The Taipei Times had an article today reviewing U Theater's The Mountain Dawn, now touring through Taiwan (it was at Taipei's National Theater on Saturday, and is heading south from there).

I'm mentioning this on Lao Ren Cha because I was there on Saturday, and every word of the review is true. I loved it. I realize that Yunmen Wuji (The Cloud Gate Theater) seems to have a monopoly on both international and local fame, but U Theater is almost as good and in some ways - including their percussion skills - better.

Brendan and I bought tickets - a compromise of proximity and price - to celebrate our 2nd anniversary, which we celebrated on March 2nd. Yay us!

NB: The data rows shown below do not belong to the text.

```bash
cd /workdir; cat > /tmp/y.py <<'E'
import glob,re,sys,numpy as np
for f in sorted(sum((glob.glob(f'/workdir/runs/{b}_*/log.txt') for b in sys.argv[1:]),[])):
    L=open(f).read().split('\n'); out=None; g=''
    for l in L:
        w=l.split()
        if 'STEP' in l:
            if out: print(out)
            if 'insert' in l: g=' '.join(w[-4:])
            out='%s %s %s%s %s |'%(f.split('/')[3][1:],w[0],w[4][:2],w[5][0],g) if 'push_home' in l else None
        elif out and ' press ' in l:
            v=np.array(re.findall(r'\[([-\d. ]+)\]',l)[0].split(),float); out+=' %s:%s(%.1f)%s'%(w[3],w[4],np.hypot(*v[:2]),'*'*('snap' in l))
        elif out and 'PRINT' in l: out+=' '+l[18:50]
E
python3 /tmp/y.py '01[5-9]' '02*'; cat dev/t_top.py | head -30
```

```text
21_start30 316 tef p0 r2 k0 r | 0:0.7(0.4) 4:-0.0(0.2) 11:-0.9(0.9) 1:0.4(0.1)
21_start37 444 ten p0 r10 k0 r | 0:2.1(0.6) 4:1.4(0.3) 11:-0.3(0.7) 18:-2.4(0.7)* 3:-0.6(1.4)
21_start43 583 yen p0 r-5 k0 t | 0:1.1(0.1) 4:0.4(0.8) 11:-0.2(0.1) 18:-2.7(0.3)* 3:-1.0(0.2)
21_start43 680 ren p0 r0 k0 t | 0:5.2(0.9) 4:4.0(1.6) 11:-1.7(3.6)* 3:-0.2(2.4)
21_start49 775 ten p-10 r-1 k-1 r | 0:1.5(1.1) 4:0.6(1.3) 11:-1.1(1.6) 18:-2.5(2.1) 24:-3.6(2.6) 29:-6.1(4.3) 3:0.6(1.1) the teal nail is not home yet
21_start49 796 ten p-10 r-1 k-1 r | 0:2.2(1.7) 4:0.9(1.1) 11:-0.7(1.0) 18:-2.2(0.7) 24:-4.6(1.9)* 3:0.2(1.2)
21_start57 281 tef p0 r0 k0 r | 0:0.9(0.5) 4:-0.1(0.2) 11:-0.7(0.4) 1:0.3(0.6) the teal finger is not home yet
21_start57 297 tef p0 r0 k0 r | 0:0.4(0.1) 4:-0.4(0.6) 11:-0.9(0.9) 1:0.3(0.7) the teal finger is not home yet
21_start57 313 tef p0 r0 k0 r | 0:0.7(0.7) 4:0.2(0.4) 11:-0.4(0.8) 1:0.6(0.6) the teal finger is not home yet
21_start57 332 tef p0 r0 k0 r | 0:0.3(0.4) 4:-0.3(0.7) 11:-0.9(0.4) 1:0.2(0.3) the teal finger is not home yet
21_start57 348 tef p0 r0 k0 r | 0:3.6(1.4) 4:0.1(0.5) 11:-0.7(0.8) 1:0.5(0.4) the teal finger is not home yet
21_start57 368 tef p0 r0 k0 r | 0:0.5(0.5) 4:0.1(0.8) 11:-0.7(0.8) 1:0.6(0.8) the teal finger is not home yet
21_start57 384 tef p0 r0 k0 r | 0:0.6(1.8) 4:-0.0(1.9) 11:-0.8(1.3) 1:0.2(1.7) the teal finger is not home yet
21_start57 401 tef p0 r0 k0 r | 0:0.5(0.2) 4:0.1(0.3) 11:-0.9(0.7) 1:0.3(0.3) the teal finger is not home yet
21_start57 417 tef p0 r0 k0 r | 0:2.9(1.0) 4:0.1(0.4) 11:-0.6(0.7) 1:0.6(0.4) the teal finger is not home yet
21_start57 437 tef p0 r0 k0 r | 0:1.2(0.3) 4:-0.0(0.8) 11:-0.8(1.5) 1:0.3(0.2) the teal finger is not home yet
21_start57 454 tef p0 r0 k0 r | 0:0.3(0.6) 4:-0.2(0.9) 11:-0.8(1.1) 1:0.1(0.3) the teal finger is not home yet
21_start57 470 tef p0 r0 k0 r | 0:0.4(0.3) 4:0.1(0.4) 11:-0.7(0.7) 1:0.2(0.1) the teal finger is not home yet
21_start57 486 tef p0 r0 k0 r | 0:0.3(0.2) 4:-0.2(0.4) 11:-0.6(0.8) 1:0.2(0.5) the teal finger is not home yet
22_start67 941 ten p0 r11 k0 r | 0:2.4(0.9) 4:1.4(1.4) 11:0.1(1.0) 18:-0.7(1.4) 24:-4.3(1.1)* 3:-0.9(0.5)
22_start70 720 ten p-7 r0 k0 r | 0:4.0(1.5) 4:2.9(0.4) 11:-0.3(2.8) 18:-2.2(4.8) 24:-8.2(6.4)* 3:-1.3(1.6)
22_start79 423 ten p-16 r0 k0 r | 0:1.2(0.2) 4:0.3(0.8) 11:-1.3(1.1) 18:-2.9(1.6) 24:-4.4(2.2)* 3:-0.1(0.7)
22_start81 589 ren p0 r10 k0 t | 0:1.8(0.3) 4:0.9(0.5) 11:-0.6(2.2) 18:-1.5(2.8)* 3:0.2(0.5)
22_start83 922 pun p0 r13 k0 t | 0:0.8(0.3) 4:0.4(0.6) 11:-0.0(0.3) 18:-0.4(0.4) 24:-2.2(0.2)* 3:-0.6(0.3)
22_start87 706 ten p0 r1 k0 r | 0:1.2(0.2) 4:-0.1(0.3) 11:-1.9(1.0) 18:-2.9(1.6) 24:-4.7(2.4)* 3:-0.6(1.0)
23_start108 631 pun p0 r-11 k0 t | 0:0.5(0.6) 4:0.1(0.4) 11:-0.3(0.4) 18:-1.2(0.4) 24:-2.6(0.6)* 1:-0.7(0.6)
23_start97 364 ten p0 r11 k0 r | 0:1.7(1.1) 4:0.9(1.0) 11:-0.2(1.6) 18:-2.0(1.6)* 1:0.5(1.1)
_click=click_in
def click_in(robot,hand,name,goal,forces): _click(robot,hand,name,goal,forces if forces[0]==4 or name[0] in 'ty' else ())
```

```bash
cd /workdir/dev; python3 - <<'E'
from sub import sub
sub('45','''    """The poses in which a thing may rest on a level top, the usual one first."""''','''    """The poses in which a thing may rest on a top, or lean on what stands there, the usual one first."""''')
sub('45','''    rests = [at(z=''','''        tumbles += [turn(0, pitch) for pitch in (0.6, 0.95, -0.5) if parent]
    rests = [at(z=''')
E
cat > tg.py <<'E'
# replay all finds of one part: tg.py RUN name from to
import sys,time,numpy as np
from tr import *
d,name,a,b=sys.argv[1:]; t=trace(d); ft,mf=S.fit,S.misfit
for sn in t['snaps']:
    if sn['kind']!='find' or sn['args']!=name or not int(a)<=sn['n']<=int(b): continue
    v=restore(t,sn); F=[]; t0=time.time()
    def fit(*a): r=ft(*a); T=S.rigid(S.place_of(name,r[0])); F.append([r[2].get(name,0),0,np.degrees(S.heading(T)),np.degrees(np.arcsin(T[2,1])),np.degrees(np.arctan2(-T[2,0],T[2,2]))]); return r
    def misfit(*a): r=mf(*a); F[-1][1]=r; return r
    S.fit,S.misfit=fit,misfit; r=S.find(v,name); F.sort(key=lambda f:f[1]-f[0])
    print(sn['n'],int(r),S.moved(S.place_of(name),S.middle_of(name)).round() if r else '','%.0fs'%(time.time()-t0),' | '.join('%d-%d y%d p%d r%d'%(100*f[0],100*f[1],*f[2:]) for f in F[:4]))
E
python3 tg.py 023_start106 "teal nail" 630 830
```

If you read the article or the theater program, you'll learn that they began in the 1980s and currently live and rehearse on a mountain outside Taipei. They practice dance, drumming and meditation among other things up there, and their latest show, The Mountain Dawn, showcases the group's feelings about their hilltop home.

The costumes were very minimal - almost monk-like and rather androgynous. The music was also minimal; it reminded me of a cassette I picked up at a secondhand shop years ago, featuring the Washington DC Toho Koto Society, full of traditional Japanese music. The Mountain Dawn shared a lot with this sort of quiet, bare dissonance.

In fact, I saw a very strong Japanese influence in the costumery, the music and the topic: more or less meditations on nature. It only goes to show that art in Taiwan is influenced as much by Japan as it is by China.

The pieces performed included one about bamboo in the wind, one about the cloud sea and one about the power of the sunrise - I can't provide much more detail as that is what I could read of the titles.

More about the show is reviewed in the article, in more lyrical terms than I could ever give it. We contemplated buying the CD, but realized that without the dancing and the atmosphere that the performers created, the music itself might be a let-down. It wouldn't capture quite the mood of the theater that night, stripped bare of its plush red seats, lobby chandeliers and gold-leaf hullaballoo and transformed into a mountain top of cool stones and singing bamboo.

In short, if you have the chance, go see it.